We verhuisden op 1 april naar ons nog niet helemaal gerenoveerde huis en het graven van het zwembad begon op 2 april. Het lawaai en het stof en de timmerlieden en de schilders en de tuinarchitecten zijn nu allemaal weg, het huis is af, het zwembad een wonder. Andy rijdt elke ochtend rondjes in zijn Speedo. Ik loop het bos in en naar de watervallen als ik vastzit of me verveel of angstig ben. Het is beter dan ronddwalen door de East Village, het voelt gemakkelijker om op de resetknop te drukken, de pagina te vernieuwen. Ik ben echter geen dwaas. Ik weet dat onze existentiële zorgen ons overal volgen, hoewel sommige een iets andere cast krijgen. Wat was ooit?OMG, wat als een bom ontploft in de metro wanneer Andy thuiskomt van zijn werk op Times Square? is nu Laat Andy alsjeblieft geen hert raken op 375 als hij naar huis rijdt van het halen van de boodschappen.
En zeker, er zijn dingen die ik altijd zal missen aan het leven in Manhattan: kapperszaken in elk ander blok; Aziatische bezorging die binnen zeven minuten arriveert; aangeschoten naar huis lopen door de West Village om middernacht na een bijzonder rauw etentje; de bank van mijn psychiater. Maar tot nu toe krijg ik meestal wat ik nodig heb hier in de Catskills, inclusief, bij gebrek aan een betere uitdrukking, het occasionele gevoel van welzijn dat me om wat voor reden dan ook in de stad leek te ontsnappen. Het is dat angstige, verveelde, eenzame, maar gelukkige wat ik voelde toen ik een kind was, alleen, in het bos. Mijn vriendin Diane zei onlangs tegen me tijdens een van haar weekendbezoeken in de staat: 'Je bent hier je beste zelf.' Is dat niet wat iedereen wil?

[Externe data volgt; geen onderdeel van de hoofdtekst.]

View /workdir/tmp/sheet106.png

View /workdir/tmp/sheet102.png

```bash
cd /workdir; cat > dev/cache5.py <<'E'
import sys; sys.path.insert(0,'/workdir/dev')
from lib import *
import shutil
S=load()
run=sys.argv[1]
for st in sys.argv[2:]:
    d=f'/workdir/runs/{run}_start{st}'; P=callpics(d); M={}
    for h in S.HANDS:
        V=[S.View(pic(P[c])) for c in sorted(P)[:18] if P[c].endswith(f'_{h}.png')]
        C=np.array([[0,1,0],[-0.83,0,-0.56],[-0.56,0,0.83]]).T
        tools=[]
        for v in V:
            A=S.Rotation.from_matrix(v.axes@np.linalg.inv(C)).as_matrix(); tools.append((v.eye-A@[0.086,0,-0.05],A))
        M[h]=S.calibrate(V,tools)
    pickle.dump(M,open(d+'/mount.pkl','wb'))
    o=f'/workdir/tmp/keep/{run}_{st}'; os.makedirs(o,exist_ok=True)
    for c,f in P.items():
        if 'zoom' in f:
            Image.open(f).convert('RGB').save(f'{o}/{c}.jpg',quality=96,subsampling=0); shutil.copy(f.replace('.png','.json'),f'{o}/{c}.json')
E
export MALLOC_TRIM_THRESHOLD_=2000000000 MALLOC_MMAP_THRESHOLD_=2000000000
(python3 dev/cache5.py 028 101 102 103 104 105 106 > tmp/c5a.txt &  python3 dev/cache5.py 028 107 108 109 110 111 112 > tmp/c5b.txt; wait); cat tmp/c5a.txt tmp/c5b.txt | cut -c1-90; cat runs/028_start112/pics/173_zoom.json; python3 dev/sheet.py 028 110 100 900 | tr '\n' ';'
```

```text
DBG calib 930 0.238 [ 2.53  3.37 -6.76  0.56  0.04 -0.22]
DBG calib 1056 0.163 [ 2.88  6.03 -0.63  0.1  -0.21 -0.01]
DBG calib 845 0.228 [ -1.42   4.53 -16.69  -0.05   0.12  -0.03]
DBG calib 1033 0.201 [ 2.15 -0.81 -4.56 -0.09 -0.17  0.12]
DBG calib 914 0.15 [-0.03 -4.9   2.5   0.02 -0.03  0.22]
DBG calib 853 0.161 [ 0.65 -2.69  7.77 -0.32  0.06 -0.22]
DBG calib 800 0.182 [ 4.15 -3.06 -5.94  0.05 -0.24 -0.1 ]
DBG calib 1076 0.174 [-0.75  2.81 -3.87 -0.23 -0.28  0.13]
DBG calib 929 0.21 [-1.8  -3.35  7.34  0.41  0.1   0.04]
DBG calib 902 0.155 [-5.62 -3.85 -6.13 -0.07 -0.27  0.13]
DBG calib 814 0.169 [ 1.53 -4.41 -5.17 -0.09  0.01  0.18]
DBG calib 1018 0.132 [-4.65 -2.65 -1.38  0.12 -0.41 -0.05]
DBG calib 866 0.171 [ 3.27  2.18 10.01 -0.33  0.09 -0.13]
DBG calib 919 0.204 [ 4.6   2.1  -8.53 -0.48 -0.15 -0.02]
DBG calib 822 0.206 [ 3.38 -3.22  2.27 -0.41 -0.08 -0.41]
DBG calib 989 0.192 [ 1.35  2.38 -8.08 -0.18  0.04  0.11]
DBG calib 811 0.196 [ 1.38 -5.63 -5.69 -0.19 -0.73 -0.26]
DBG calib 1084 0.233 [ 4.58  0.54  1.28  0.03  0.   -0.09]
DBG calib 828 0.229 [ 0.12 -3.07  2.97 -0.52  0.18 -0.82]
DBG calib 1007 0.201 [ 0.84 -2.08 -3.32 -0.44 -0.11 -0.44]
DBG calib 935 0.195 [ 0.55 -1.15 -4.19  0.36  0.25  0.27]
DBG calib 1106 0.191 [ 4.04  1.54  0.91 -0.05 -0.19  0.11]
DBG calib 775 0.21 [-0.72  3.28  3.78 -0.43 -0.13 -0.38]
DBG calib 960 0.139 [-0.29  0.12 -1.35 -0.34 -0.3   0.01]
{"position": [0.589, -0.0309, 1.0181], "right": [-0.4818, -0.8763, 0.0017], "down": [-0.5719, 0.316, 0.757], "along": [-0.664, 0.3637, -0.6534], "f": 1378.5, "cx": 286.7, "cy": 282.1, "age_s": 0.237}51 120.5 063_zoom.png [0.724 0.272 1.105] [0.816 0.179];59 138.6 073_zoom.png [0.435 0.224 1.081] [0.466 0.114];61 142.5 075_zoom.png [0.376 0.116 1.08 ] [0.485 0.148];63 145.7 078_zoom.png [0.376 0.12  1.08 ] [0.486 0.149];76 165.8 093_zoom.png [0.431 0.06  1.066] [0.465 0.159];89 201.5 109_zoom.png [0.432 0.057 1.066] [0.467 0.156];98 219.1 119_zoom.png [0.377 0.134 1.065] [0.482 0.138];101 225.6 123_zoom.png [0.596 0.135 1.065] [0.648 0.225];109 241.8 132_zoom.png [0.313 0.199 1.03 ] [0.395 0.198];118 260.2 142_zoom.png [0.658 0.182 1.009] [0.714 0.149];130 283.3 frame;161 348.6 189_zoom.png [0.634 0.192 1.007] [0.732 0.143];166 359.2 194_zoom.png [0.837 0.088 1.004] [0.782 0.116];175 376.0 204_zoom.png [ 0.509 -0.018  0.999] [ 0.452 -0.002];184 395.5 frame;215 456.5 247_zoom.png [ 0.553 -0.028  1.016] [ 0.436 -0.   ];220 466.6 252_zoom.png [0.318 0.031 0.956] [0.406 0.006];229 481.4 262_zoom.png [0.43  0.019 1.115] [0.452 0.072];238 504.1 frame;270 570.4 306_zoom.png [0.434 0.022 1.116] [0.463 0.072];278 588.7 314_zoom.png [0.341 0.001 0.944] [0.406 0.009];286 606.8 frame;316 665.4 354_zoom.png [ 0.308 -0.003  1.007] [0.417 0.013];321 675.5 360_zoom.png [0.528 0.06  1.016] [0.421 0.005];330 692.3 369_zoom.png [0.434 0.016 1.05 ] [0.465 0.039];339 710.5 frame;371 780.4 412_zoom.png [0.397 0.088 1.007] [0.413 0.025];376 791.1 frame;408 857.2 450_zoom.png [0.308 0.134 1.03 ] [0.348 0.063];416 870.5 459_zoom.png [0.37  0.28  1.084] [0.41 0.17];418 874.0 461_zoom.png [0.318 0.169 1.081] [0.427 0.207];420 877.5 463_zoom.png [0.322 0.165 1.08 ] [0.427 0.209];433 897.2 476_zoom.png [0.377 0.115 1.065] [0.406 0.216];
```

Ik kan niet precies uitleggen waarom ik Verizon $ 20 per maand betaal om vast te houden aan het 212-telefoonnummer dat ik al meer dan 20 jaar in de stad had. Af en toe bel ik het, om er zeker van te zijn dat het nog steeds van mij is. Ik vind het pervers grappig dat het voor altijd klinkt, in het niets. Een vriend uit Manhattan belde onlangs om te praten en toen het gesprek afliep, vroeg hij: 'Hoe is het leven op het platteland?' We zullen . . . , Ik zei. Het is zomer. ‘Je komt zo terug,’ zei ze lachend en hing op.